User testing in the museum - gorilla optional

We're in the really exciting stages of re-developing the museum's information architecture at present. I haven't written much about it until now just because I've been so busy organising all of the testing sessions and co-ordinating the volunteers and full-time staff who are helping out with the project, but here's a little background. I'm hoping I can share some useful information about our research process when things are a little quieter.


The background

Our website has evolved over the many years it has existed - in the early days, staff would come to the web developer's desk, dump a large stack of paper in front of him, and then ask if he could "put these on the internet, please".


The stacks of paper tend to be emails and PDFs these days, and the website has moved from a pure HTML and CSS implementation to a nifty open-source CMS. The stacks of information just keep on coming, though, and over the last 10-15 years sections and categories have been tacked on as needed.


So, early last year as part of my web training and documentation work I began to educate museum staff about the basics of usability and IA in a series of lectures and training sessions. This grew into the Web Advocates group, comprised of about 15 staff members across different parts of the organisation, who meet regularly to learn new technologies and keep communications open between IT and the rest of the company.


What's next

We're about to begin the user testing stage, which I will be leading, though some of the Web Advocates group will sit in on the sessions so they can get a better idea of how 'real' visitors use the museum's website.

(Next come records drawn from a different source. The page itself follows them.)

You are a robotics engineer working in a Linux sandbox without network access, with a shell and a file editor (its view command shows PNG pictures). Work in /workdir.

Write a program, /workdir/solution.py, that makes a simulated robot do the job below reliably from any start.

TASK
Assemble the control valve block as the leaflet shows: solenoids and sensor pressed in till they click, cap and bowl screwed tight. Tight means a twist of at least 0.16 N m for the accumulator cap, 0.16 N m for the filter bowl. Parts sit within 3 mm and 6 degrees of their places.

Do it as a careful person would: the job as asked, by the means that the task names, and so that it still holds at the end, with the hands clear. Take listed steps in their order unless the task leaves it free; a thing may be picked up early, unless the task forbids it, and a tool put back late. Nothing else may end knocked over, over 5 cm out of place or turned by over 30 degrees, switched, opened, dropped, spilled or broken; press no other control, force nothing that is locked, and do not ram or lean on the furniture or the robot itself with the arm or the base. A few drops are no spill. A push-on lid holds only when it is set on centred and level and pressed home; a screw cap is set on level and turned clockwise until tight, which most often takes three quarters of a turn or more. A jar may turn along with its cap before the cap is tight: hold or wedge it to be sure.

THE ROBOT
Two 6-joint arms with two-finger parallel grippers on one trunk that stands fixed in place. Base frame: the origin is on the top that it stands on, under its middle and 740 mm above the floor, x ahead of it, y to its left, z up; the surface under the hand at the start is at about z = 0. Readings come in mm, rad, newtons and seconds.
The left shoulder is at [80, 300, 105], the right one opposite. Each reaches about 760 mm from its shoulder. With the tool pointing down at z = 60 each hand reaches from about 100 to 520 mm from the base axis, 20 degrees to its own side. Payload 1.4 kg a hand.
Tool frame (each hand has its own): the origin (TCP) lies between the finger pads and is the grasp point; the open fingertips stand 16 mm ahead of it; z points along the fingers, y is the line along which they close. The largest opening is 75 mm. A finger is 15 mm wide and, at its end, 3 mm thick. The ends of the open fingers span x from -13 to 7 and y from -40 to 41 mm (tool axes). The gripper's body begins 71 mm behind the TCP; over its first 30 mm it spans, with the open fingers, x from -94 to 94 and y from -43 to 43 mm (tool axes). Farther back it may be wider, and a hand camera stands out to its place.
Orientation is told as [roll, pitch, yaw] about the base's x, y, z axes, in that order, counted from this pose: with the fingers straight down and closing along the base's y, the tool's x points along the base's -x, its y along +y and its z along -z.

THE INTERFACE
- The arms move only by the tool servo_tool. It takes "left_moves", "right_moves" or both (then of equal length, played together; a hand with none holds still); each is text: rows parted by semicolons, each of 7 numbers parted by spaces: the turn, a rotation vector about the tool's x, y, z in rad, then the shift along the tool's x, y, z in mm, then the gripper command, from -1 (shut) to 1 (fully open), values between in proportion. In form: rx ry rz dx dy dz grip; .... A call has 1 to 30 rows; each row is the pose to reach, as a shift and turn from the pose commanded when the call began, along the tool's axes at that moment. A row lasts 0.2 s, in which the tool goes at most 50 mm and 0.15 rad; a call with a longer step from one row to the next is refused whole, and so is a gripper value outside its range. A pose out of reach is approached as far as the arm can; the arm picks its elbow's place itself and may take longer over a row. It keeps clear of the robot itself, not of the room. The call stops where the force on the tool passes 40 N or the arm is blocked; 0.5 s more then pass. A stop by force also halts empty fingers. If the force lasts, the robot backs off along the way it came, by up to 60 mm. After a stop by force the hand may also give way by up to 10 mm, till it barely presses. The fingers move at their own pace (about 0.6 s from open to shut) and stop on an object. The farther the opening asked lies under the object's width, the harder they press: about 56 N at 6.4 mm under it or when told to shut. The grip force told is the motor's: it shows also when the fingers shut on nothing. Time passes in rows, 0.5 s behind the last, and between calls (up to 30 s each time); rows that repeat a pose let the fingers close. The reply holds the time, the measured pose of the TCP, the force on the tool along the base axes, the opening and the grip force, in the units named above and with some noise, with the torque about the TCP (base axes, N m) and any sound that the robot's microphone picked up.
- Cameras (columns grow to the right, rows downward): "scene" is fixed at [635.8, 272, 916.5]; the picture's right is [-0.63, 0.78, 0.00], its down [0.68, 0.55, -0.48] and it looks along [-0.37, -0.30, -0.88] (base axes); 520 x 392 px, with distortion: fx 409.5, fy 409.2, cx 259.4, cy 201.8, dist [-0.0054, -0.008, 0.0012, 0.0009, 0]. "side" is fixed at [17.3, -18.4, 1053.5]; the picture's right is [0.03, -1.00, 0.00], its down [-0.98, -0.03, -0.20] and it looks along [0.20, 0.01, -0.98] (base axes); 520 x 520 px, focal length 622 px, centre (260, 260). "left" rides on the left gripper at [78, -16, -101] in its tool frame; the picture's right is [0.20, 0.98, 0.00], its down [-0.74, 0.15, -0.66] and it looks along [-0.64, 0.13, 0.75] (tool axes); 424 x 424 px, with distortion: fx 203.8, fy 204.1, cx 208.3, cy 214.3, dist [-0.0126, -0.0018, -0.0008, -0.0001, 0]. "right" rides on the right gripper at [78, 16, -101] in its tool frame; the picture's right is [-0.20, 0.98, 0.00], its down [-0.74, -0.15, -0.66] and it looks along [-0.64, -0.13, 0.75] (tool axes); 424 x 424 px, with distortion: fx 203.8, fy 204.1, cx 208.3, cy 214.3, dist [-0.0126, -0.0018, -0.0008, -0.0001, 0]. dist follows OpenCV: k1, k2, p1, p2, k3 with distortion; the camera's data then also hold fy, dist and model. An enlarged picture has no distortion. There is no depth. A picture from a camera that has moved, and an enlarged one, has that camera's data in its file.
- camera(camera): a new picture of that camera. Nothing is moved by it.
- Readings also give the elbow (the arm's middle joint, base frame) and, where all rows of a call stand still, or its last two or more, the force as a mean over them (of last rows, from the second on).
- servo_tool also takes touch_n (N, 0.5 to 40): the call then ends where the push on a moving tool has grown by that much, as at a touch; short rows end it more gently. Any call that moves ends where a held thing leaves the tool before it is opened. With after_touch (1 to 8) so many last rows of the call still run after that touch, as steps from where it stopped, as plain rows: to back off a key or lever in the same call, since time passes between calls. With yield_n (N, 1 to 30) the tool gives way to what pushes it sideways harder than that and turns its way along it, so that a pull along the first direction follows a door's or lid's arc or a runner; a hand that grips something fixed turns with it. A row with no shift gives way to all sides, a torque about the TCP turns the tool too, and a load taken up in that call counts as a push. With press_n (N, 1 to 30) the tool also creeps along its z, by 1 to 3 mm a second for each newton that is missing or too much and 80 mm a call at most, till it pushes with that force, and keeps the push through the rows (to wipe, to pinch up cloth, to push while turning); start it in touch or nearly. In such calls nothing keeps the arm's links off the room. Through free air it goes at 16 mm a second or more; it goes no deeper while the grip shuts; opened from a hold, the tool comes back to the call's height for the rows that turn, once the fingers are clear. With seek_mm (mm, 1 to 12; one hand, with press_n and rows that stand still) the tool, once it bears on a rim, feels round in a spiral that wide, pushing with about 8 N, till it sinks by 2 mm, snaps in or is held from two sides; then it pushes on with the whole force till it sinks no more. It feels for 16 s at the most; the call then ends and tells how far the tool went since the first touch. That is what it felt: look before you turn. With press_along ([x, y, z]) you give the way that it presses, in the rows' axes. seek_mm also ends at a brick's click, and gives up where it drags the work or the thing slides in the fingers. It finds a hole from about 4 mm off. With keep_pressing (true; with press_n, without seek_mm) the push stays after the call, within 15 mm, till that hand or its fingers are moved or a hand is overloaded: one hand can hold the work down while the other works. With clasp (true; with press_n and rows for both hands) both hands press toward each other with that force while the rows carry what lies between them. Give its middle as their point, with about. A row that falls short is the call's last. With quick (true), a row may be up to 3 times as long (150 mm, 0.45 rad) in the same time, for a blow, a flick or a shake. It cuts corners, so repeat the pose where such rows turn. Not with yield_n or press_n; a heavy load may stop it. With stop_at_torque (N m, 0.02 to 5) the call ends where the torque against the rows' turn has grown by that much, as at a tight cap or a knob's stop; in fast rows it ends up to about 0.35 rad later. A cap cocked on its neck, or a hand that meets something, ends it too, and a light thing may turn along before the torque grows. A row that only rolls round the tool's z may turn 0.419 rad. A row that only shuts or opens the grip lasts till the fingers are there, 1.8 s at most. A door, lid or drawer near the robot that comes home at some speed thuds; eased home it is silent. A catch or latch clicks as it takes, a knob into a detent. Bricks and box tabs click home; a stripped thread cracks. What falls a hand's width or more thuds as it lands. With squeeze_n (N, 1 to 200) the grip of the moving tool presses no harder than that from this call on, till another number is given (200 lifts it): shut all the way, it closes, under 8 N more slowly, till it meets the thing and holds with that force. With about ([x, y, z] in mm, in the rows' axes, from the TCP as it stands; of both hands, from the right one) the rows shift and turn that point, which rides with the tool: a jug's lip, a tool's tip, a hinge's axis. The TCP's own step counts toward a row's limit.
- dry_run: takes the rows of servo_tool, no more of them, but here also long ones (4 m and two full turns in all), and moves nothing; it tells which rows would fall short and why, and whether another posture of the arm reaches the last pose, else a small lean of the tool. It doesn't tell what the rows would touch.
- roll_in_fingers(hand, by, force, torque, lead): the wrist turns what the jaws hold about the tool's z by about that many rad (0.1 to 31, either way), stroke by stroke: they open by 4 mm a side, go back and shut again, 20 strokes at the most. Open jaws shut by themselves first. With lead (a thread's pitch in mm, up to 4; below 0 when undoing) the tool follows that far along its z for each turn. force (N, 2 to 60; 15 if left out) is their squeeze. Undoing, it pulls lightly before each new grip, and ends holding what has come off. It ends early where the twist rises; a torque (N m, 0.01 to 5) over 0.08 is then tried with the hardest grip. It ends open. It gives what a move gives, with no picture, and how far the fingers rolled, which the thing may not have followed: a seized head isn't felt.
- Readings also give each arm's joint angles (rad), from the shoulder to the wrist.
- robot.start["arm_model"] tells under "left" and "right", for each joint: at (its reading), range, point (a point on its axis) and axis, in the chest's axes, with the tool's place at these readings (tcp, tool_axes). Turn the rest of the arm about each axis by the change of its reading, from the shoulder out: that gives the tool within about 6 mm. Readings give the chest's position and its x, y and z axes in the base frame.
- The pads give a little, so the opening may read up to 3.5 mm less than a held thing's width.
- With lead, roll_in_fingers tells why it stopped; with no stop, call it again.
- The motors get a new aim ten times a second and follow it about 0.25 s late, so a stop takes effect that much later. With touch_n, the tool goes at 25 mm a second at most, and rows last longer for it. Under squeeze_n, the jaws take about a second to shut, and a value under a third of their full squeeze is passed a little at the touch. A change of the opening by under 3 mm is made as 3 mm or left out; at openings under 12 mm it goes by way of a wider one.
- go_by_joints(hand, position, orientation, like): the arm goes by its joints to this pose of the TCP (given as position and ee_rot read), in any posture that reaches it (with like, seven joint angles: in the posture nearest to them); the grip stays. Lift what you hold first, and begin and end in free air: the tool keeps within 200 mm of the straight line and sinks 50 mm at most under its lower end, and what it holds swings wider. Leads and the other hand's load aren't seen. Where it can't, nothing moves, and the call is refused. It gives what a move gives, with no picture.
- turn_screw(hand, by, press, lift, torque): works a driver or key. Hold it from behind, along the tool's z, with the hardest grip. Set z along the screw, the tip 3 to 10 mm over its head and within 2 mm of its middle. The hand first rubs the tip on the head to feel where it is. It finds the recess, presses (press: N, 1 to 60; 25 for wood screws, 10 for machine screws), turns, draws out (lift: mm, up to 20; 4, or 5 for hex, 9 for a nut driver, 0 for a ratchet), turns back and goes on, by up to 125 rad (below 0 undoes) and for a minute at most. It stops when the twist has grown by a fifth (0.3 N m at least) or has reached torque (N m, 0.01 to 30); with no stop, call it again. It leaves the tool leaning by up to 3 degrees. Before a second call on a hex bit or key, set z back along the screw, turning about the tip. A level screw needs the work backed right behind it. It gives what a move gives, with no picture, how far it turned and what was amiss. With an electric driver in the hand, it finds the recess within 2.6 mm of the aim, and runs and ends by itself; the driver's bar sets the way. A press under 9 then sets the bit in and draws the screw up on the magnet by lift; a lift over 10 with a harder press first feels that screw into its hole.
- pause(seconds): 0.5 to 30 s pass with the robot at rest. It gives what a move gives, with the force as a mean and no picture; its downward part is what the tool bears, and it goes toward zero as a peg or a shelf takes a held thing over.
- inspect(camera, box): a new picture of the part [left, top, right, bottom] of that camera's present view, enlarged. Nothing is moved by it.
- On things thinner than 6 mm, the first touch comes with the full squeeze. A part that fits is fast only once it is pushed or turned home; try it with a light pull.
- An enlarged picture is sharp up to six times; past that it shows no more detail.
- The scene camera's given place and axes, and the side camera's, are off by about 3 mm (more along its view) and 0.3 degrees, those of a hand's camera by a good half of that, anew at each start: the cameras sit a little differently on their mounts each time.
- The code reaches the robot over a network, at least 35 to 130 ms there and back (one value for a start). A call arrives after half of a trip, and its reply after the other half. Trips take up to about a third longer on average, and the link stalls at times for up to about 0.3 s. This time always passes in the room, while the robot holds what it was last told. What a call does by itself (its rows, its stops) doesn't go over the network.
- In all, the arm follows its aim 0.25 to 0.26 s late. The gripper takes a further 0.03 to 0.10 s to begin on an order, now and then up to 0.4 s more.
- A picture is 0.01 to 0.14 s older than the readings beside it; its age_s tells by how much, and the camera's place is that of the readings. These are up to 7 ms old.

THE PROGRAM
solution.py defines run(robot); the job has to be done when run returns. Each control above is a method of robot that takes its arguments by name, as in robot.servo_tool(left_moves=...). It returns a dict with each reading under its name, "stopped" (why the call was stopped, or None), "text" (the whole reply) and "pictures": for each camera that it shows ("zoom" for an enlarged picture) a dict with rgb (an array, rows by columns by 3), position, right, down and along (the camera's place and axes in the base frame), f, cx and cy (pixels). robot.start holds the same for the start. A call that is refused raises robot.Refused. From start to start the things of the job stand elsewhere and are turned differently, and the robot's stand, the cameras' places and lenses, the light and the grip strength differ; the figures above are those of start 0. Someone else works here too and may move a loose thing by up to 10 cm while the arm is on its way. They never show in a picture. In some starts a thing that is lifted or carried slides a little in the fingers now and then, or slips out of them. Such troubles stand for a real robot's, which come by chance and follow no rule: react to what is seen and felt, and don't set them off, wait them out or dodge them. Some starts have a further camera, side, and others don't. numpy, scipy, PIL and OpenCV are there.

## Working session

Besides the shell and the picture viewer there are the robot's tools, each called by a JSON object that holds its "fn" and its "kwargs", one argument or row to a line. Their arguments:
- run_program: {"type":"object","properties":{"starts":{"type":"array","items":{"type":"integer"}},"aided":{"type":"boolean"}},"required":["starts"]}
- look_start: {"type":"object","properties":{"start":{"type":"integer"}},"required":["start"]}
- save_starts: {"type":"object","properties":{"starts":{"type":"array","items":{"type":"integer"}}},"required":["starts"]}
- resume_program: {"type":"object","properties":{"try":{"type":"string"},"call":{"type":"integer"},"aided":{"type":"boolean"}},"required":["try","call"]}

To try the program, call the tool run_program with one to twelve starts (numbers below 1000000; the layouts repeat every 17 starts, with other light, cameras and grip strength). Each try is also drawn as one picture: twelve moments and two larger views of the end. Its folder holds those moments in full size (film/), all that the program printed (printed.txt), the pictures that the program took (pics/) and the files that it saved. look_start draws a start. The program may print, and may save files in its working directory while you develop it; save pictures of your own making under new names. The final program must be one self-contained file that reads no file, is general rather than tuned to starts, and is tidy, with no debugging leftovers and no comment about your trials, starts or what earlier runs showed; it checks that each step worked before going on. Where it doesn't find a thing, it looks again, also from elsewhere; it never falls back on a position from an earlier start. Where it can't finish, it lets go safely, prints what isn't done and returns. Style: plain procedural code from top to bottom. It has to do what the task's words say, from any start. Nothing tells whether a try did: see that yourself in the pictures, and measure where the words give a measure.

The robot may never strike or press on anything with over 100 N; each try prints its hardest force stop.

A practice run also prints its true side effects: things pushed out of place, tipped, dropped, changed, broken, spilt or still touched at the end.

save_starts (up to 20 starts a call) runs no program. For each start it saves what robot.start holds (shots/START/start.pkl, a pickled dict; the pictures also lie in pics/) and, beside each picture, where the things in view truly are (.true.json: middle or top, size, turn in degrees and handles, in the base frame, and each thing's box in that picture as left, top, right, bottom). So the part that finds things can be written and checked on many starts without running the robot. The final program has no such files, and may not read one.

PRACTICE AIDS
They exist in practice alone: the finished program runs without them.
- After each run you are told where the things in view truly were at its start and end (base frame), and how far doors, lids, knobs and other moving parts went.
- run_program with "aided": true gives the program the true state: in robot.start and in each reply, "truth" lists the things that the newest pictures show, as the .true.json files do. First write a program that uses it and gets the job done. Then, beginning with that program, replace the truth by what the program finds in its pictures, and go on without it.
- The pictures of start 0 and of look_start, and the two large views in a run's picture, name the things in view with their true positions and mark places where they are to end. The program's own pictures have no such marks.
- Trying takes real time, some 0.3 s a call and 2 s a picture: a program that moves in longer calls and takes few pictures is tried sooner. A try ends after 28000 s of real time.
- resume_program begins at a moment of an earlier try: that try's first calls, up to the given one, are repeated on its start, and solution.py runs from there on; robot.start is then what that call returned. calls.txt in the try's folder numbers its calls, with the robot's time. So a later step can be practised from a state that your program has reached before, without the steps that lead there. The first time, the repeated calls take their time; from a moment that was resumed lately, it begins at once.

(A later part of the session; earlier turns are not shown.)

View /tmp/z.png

I'm really looking forward to it as this will be my first opportunity to test out the Silverback software, which we won a free license for at the last Edge of the Web conference courtesy of Matt Balara (thanks, Matt!)

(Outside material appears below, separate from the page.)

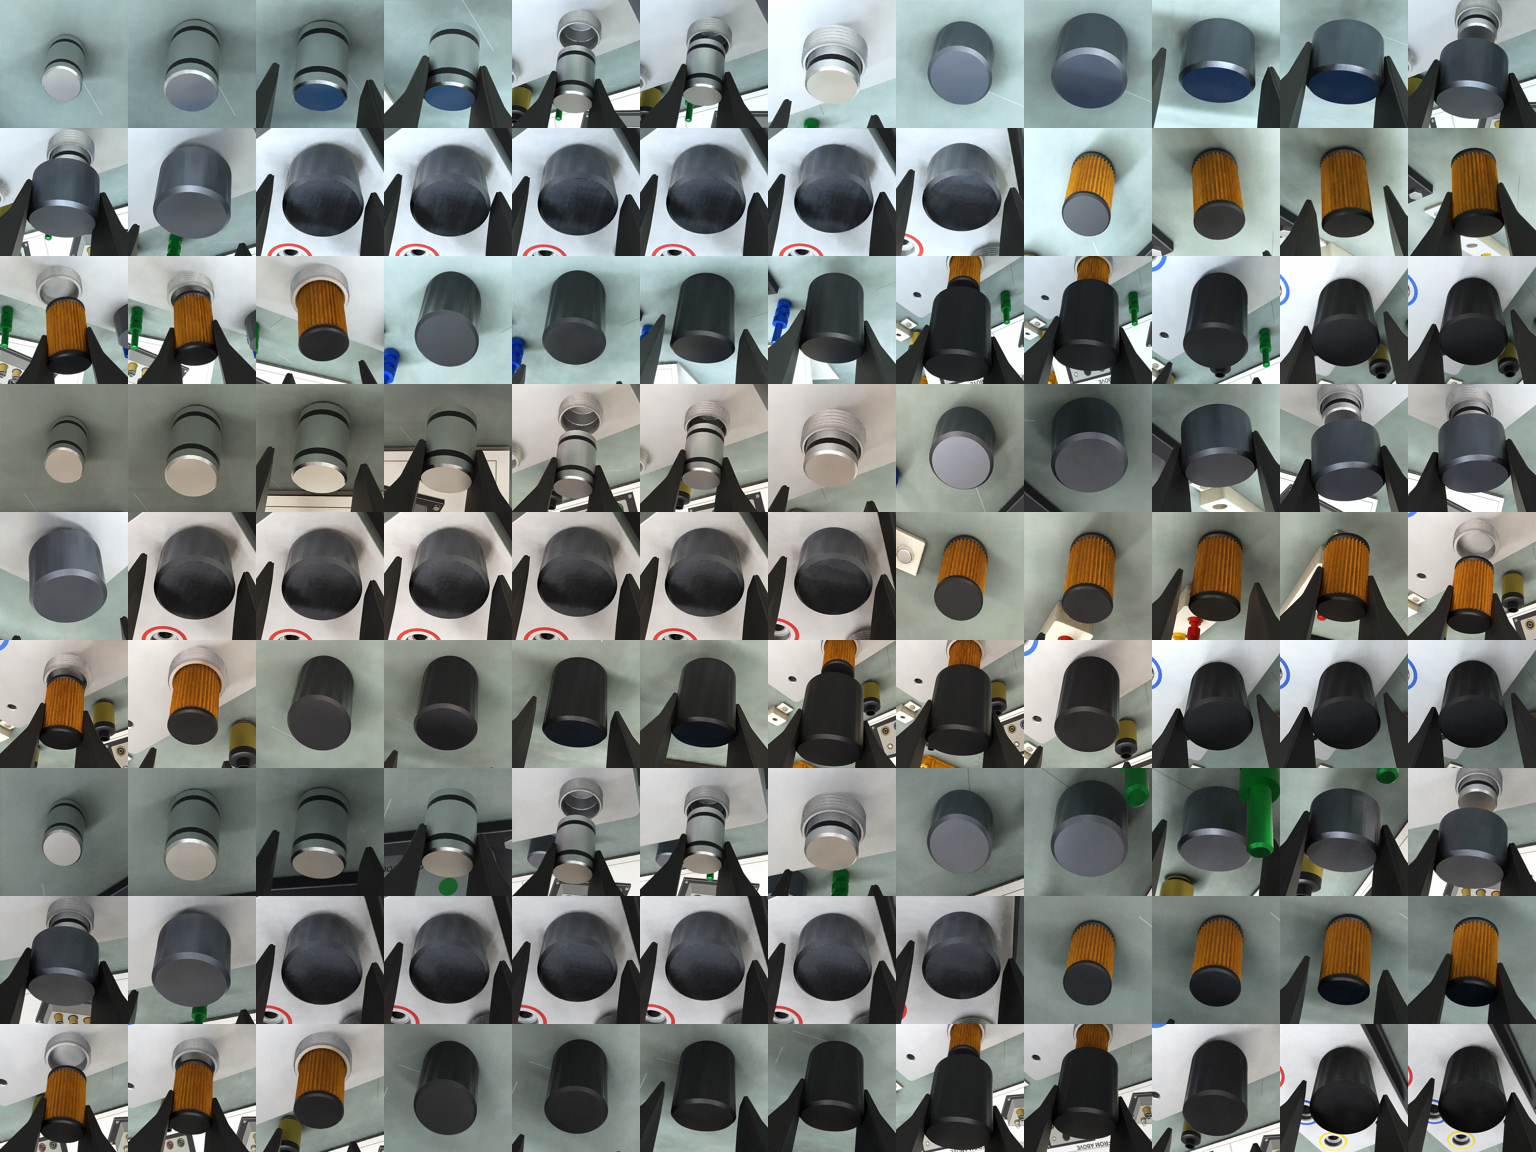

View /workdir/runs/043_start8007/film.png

Once those finish, then the team will move to building new navigation prototypes based on my analysis of the results of the testing sessions. Then, we start testing the prototypes. Most likely we will be using Balsamiq for this part.


The process has gone smoothly so far so hopefully we'll get some great results from the testing. Thanks to all those who will be participating in the sessions. I'm going to have fun running Silverback - I'm a PC (and Linux) user, and while I know my way around the command line on a modern Mac thanks to my Linux experience, the GUI itself makes me twitchy. So this should be interesting.